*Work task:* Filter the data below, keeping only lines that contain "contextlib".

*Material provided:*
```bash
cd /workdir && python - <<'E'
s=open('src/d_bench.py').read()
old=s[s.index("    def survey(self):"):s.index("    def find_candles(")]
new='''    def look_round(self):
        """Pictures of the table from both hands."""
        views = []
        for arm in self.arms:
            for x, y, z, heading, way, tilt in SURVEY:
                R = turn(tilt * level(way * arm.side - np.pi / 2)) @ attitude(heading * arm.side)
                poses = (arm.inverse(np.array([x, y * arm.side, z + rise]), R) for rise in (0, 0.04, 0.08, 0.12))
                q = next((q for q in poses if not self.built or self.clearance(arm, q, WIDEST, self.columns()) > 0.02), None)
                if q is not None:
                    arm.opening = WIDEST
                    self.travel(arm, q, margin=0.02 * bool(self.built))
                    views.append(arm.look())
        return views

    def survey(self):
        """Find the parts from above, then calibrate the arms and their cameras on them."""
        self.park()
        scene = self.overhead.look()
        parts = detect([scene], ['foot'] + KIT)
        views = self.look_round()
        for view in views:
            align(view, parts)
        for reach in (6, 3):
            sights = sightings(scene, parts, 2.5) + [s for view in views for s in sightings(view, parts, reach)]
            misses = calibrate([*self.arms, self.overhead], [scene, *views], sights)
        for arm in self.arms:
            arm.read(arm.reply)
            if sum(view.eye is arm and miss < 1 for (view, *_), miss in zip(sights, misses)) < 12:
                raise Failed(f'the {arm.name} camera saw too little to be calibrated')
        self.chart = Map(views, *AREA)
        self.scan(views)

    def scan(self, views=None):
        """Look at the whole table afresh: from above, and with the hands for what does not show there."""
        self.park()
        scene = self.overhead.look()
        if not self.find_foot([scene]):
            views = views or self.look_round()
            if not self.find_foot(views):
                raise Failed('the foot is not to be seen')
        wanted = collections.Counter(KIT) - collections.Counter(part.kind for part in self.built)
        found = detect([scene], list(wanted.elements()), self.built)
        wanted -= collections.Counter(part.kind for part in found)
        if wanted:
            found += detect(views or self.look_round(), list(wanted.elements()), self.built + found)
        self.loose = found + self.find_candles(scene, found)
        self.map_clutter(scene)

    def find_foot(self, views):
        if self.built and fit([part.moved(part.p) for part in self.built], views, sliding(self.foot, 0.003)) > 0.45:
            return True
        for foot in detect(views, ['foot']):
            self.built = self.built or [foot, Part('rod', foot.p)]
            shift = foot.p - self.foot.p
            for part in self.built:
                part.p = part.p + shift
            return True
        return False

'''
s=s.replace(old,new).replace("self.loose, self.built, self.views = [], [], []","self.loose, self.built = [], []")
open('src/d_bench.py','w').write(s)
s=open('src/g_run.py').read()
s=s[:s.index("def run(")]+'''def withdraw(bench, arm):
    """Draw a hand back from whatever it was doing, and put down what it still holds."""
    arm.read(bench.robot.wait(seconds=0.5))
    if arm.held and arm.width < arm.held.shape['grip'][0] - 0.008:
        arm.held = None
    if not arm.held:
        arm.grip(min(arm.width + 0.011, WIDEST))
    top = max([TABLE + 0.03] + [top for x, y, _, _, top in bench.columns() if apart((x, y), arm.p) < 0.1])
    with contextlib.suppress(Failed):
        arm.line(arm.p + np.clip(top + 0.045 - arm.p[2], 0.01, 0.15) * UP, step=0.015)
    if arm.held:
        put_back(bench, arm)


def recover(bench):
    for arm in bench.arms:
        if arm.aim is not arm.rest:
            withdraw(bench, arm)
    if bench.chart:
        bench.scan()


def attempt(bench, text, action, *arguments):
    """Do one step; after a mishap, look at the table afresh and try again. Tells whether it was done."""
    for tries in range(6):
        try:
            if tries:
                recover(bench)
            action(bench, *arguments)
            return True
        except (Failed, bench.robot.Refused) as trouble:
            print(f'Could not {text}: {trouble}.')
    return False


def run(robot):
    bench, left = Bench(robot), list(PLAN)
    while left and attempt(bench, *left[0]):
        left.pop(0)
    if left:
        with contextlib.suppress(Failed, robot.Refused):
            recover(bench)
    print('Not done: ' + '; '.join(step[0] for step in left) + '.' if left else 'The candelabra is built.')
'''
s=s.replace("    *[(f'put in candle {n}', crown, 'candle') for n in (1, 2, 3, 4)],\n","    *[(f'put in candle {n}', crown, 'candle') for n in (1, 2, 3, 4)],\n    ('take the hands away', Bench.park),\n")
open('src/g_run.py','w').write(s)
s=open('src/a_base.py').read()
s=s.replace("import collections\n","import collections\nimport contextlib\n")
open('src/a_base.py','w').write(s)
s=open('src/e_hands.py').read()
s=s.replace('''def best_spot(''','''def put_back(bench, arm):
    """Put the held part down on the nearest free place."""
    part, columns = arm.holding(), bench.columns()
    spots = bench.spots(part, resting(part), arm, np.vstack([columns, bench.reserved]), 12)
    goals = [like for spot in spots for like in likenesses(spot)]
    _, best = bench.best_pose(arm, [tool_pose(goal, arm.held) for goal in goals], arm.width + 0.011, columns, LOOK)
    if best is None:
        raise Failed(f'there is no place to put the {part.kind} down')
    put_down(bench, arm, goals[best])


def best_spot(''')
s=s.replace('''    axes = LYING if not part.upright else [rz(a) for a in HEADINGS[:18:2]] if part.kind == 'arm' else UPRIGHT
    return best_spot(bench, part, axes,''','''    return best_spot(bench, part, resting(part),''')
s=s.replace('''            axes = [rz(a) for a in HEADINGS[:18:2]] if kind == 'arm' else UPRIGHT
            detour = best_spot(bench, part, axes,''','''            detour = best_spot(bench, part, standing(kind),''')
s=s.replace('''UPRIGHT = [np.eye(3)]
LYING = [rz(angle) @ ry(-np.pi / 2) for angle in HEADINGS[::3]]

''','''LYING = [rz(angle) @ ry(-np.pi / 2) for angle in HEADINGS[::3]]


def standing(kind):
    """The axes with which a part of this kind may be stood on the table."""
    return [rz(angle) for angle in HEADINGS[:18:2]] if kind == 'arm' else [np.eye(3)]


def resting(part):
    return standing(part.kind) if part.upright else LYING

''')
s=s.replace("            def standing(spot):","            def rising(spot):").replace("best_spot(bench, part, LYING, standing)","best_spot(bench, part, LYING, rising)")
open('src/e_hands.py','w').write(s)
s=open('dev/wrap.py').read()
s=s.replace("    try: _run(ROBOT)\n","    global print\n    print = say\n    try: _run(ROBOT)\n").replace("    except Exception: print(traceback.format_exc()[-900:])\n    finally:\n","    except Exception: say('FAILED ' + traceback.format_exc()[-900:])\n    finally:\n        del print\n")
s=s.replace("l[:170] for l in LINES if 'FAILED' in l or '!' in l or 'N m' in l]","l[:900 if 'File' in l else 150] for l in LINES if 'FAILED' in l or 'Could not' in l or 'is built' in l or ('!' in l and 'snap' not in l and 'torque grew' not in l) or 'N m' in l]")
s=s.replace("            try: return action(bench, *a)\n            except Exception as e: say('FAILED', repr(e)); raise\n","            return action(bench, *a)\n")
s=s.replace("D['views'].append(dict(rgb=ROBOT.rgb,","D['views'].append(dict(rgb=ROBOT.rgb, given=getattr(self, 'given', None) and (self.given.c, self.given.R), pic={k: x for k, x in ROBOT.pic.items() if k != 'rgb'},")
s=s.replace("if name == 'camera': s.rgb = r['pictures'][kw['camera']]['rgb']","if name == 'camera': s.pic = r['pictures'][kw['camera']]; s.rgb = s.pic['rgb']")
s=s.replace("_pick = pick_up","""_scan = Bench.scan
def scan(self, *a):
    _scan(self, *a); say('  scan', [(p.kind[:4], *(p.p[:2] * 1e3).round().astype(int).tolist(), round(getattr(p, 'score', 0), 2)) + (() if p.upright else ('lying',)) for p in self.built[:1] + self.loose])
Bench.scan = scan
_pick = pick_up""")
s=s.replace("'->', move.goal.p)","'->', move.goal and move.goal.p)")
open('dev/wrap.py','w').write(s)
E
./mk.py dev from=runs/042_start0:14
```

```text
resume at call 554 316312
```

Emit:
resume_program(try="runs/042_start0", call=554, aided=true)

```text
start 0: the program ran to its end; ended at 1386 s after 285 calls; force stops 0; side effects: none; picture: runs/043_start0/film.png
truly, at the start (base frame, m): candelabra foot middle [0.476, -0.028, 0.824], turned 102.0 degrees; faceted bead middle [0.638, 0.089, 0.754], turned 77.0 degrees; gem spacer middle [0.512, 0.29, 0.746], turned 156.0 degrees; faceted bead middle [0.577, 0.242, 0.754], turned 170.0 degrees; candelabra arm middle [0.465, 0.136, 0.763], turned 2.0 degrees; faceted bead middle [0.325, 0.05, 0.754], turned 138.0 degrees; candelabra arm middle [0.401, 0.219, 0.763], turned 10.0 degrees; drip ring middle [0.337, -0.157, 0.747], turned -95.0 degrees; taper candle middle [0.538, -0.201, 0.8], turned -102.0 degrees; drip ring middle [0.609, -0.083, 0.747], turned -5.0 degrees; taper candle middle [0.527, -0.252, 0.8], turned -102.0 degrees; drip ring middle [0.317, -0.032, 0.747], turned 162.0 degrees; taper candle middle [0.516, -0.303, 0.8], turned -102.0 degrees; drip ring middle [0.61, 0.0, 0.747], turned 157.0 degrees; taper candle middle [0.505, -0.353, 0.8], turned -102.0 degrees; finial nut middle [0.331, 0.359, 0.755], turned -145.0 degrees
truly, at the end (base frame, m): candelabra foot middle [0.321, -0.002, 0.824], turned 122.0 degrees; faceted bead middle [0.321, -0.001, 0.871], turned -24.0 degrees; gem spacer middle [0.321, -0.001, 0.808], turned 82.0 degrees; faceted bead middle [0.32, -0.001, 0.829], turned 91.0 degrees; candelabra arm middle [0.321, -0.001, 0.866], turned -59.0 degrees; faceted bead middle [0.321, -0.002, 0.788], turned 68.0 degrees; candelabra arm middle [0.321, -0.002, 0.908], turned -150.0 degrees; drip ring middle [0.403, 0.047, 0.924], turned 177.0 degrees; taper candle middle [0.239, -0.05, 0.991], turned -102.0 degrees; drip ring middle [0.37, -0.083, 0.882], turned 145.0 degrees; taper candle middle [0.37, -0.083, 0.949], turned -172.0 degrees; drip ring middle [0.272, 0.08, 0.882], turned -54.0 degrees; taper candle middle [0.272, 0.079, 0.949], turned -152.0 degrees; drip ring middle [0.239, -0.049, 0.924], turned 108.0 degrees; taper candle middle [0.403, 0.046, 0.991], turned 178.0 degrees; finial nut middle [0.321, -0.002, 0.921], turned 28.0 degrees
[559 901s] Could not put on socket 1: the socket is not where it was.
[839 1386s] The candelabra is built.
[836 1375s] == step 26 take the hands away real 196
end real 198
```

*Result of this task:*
    with contextlib.suppress(Failed):
        with contextlib.suppress(Failed, robot.Refused):
s=s.replace("import collections\n","import collections\nimport contextlib\n")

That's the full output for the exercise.